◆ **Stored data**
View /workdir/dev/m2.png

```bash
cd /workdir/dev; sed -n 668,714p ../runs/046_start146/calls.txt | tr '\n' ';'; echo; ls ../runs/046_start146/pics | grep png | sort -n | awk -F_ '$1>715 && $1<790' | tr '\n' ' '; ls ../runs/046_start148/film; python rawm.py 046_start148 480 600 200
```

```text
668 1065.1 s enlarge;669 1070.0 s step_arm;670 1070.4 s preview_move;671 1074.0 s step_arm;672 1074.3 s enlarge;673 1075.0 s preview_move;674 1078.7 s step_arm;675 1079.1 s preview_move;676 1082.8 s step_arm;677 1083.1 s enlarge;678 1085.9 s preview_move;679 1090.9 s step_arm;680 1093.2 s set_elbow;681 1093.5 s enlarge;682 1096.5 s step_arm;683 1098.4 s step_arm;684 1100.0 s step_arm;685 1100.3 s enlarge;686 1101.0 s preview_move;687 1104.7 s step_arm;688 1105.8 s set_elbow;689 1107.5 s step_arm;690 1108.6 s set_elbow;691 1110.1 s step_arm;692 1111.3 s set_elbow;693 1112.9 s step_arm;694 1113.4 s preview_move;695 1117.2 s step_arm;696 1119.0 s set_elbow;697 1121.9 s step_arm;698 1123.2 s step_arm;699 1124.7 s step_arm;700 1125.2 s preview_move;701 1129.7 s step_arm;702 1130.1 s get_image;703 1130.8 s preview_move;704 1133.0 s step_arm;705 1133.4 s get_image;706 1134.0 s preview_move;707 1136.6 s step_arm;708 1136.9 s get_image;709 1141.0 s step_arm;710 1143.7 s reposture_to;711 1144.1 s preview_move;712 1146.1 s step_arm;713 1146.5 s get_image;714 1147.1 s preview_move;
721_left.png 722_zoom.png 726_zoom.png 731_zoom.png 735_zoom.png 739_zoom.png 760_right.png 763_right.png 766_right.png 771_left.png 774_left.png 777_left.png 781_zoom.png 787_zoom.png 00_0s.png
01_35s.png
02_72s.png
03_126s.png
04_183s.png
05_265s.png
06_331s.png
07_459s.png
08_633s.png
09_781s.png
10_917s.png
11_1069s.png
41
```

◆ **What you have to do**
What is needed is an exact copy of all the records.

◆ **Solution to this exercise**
View /workdir/dev/m2.png

```bash
cd /workdir/dev; sed -n 668,714p ../runs/046_start146/calls.txt | tr '\n' ';'; echo; ls ../runs/046_start146/pics | grep png | sort -n | awk -F_ '$1>715 && $1<790' | tr '\n' ' '; ls ../runs/046_start148/film; python rawm.py 046_start148 480 600 200
```

```text
668 1065.1 s enlarge;669 1070.0 s step_arm;670 1070.4 s preview_move;671 1074.0 s step_arm;672 1074.3 s enlarge;673 1075.0 s preview_move;674 1078.7 s step_arm;675 1079.1 s preview_move;676 1082.8 s step_arm;677 1083.1 s enlarge;678 1085.9 s preview_move;679 1090.9 s step_arm;680 1093.2 s set_elbow;681 1093.5 s enlarge;682 1096.5 s step_arm;683 1098.4 s step_arm;684 1100.0 s step_arm;685 1100.3 s enlarge;686 1101.0 s preview_move;687 1104.7 s step_arm;688 1105.8 s set_elbow;689 1107.5 s step_arm;690 1108.6 s set_elbow;691 1110.1 s step_arm;692 1111.3 s set_elbow;693 1112.9 s step_arm;694 1113.4 s preview_move;695 1117.2 s step_arm;696 1119.0 s set_elbow;697 1121.9 s step_arm;698 1123.2 s step_arm;699 1124.7 s step_arm;700 1125.2 s preview_move;701 1129.7 s step_arm;702 1130.1 s get_image;703 1130.8 s preview_move;704 1133.0 s step_arm;705 1133.4 s get_image;706 1134.0 s preview_move;707 1136.6 s step_arm;708 1136.9 s get_image;709 1141.0 s step_arm;710 1143.7 s reposture_to;711 1144.1 s preview_move;712 1146.1 s step_arm;713 1146.5 s get_image;714 1147.1 s preview_move;
721_left.png 722_zoom.png 726_zoom.png 731_zoom.png 735_zoom.png 739_zoom.png 760_right.png 763_right.png 766_right.png 771_left.png 774_left.png 777_left.png 781_zoom.png 787_zoom.png 00_0s.png
01_35s.png
02_72s.png
03_126s.png
04_183s.png
05_265s.png
06_331s.png
07_459s.png
08_633s.png
09_781s.png
10_917s.png
11_1069s.png
41
```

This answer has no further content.